O jantar desse dia foi Restaurante Miralago, onde se comia muito bem, com o meu amigo do costume. Apresentou-me ao dono do restaurante e, qual não é o meu espanto, ao saber que a sua esposa era de Ovar. O jantar foi oferecido. O dono do Miralago acabou por vir para Portugal, na sequência do processo de “descolonização” e montou um restaurante, perto da minha casa, com o nome de “O Melro”, que, além da ementa habitual, era especializado em cozinha africana e a clientela era muita.

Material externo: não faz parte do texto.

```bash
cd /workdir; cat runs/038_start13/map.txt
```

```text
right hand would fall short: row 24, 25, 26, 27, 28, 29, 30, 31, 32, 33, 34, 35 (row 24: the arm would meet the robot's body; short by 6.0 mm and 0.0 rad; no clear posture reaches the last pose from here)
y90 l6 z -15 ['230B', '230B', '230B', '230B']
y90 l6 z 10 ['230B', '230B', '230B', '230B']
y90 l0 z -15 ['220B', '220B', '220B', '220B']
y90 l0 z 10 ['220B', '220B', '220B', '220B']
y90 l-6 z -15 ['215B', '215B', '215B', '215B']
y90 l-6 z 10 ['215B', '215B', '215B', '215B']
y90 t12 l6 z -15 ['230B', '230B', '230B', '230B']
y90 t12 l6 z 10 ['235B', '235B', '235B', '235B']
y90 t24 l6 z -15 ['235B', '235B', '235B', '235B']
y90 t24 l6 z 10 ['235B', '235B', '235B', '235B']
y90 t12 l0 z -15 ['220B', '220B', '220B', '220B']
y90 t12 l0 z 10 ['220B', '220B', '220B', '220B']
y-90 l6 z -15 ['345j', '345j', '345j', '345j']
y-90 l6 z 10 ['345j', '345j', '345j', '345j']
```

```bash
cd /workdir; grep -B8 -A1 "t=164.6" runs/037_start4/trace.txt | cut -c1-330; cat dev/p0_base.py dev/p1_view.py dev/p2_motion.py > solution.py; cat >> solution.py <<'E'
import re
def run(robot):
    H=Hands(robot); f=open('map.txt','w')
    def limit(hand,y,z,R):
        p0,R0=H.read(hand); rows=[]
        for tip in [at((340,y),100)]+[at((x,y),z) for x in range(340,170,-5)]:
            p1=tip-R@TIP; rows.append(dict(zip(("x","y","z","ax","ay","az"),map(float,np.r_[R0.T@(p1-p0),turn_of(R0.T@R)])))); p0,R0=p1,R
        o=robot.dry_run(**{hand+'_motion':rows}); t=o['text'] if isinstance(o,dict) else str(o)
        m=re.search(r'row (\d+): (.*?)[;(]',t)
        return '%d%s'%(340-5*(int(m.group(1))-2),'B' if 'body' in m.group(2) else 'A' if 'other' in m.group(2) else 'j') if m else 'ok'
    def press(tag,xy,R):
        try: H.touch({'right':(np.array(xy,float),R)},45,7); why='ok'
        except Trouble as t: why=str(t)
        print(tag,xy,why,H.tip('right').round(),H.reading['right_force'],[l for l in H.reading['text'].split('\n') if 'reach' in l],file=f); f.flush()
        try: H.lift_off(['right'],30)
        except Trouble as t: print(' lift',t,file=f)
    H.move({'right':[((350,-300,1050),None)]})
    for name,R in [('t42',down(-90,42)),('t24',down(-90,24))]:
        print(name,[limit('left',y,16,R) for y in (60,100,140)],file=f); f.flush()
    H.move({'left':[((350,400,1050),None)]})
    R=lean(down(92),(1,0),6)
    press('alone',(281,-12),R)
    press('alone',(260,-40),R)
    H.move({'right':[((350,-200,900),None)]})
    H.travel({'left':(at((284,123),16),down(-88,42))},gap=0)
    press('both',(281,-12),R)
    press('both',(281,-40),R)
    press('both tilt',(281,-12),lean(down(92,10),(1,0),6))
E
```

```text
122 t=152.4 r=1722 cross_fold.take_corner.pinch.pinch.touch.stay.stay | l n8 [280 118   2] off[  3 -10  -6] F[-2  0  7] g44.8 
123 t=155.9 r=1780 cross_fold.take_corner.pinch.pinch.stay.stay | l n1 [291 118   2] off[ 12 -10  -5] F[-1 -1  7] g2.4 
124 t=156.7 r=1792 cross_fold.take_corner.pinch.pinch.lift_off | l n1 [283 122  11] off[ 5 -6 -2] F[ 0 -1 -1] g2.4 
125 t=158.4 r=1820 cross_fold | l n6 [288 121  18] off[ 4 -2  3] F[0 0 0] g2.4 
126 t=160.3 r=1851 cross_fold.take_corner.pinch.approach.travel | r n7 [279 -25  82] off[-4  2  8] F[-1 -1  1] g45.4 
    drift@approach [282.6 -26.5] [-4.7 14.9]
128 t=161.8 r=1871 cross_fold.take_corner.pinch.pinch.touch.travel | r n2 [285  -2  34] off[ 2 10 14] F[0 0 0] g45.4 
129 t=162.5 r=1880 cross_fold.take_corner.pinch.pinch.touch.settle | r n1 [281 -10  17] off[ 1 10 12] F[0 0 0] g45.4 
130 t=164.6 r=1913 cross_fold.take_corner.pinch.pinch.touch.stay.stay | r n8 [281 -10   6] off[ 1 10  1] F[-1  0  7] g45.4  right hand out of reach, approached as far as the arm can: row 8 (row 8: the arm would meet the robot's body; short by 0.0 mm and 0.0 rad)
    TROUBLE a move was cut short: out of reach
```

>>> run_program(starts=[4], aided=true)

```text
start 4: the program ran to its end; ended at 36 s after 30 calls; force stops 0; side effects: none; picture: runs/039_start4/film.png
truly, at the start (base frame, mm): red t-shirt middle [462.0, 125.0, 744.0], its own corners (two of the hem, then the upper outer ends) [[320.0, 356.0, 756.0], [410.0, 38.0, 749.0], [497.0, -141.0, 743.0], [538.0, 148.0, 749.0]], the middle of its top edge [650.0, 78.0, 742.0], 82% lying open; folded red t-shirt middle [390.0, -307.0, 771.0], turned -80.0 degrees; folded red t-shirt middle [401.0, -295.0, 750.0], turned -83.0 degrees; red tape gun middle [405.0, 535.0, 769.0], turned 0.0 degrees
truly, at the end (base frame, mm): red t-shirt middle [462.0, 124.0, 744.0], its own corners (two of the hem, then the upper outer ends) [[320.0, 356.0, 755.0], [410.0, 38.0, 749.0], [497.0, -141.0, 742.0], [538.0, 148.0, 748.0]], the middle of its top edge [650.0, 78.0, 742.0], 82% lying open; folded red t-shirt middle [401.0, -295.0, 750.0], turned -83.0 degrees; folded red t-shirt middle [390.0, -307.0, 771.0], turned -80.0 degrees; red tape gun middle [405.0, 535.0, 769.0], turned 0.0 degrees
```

Ao terceiro dia, pela manhã, fui para o aeroporto, para apanhar o avião para Olivença. O aeroporto estava vazio e só via um pequeno Cessna na pista. Aparece-me, então, o famoso Subtil, que me pergunta se era eu que ia para Olivença, respondi-lhe que sim. Entrei no “avião”, com tudo muito apertadinho e levantamos voo. Primeira paragem, Unango. Saí um pouco do avião, talvez nem 10 minutos e logo me aparece outro amigo, o Justino, mais conhecido pelo “Macaco”.
A segunda paragem foi em Macaloge, mas aí, nem saí do avião, devido a má disposição, mas pelo que apercebi, era uma localidade bastante maior que Unango e havia mais militares, porque era sede de Batalhão.
Terceira paragem, Pauíla. Terrível, um aquartelamento perdido no meio da mata. Não havia população civil, só militares. Também, aí, encontrei outro amigo, o furriel Flores, actualmente arquitecto.
Depois de termos levantado voo de Pauíla, passado algum tempo, diz-me o Subtil: “Comece a olhar para o mato que vai pisar, porque estamos a chegar a Olivença.” A minha curiosidade aumentou e não era motivo para menos, depois do que ouvi durante a viagem Lisboa-Beira, no dia que estive em Nampula e nos dois dias que passei em Vila Cabral, pensei: estou a chegar ao inferno. O avião passa ao lado do Aquartelamento, já em baixa altitude, e deu para observar que não era a Olivença que descreveram. Aterramos e, quando saí do avião, oiço: “Oh Rosa, já chegou o teu checa”. Não me apercebi, naquele momento, do significado daquela frase e só o vim a saber, depois de chegado ao aquartelamento. Afinal, eu ia render o furriel Rosa, que tinha já o tempo suficiente de “mato”, para pedir a sua transferência. Tinha pedido a transferência para Lourenço Marques, de onde era natural, para o BCaç. 18. Fiquei, então a entender, porque fui “recambiado” para Olivença.
A 3ª. CCaç. do BCaç.20 era constituída por militares moçambicanos e integrada por dois pelotões do Batalhão de Macaloge. Uma grande parte dos graduados era oriunda de Portugal e com um outro moçambicano (penso que 4 furrieis e um alferes).